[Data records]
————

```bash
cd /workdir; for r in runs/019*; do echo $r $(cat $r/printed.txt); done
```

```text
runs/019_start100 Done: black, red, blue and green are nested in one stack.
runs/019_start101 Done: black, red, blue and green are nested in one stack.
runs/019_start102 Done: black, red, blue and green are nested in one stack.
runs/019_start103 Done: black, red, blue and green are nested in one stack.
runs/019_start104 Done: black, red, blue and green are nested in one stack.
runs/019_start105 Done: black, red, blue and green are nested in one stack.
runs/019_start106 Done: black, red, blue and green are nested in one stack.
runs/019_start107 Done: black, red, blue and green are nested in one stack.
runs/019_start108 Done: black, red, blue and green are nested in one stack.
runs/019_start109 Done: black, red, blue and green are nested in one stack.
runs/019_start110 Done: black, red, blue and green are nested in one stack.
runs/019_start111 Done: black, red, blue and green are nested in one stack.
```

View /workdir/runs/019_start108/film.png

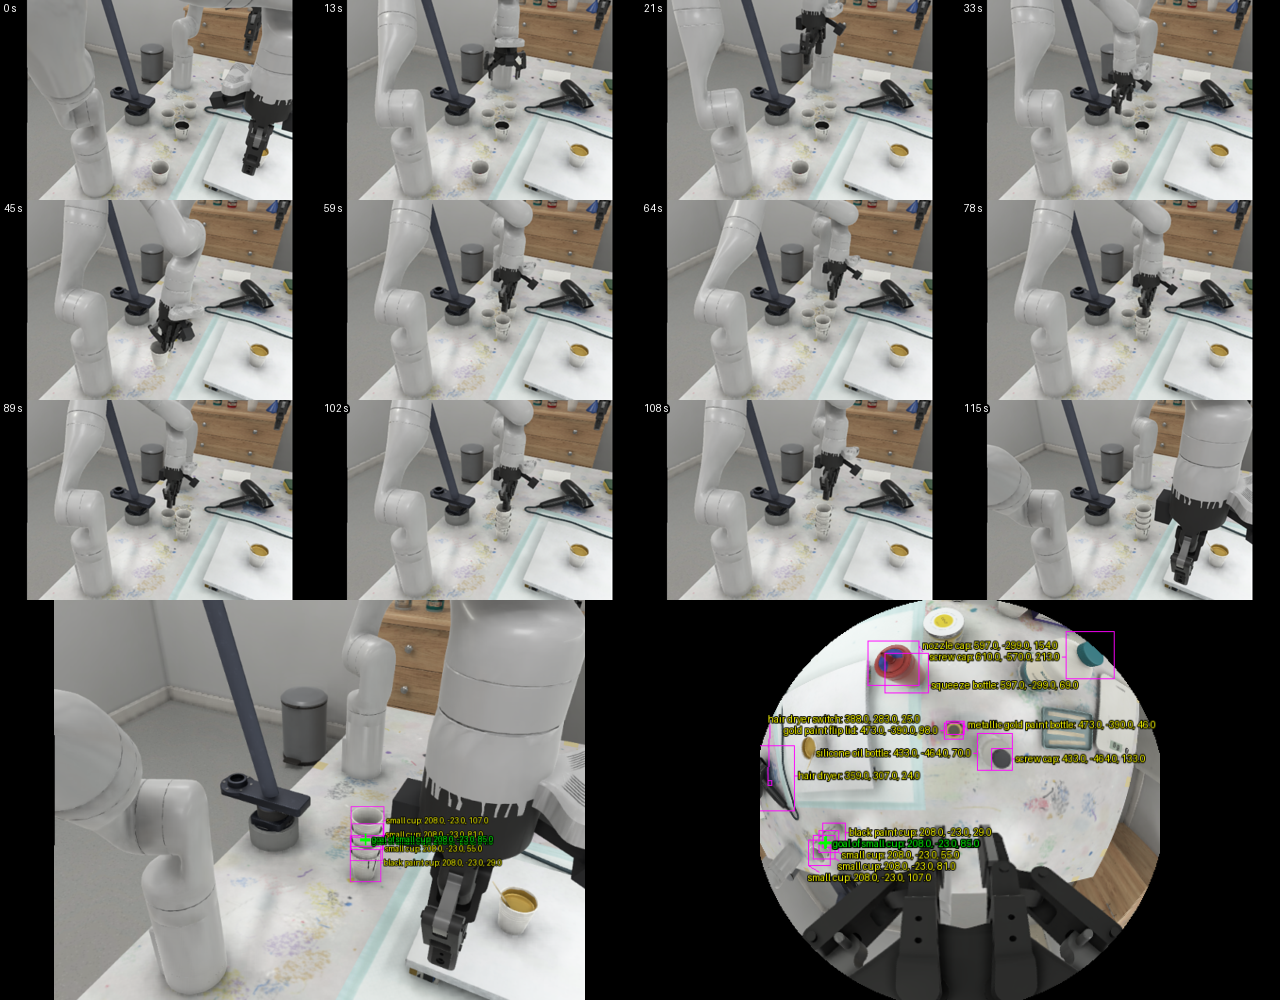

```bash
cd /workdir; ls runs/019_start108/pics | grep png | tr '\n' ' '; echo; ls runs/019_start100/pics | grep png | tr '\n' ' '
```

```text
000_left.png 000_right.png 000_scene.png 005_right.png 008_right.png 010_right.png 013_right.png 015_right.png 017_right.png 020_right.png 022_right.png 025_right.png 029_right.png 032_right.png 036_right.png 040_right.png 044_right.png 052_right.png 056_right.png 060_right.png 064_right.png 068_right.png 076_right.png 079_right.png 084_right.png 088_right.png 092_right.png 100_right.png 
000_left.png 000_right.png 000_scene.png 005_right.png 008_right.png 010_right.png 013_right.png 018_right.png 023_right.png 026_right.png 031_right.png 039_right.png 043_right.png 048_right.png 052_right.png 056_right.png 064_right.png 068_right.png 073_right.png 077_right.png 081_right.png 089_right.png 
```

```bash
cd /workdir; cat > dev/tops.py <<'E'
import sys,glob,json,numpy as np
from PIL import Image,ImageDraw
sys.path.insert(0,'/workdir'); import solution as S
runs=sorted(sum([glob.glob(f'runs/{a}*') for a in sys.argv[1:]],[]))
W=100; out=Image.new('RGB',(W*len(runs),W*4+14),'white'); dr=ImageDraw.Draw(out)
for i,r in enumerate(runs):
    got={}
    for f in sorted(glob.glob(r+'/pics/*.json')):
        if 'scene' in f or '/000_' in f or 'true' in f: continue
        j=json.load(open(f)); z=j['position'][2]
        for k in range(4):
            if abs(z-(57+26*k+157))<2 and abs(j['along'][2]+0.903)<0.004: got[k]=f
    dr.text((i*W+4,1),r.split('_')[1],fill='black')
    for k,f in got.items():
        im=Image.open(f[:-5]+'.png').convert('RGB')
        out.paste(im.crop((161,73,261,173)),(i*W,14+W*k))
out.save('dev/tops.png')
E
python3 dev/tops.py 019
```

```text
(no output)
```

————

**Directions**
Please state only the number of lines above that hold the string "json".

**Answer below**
3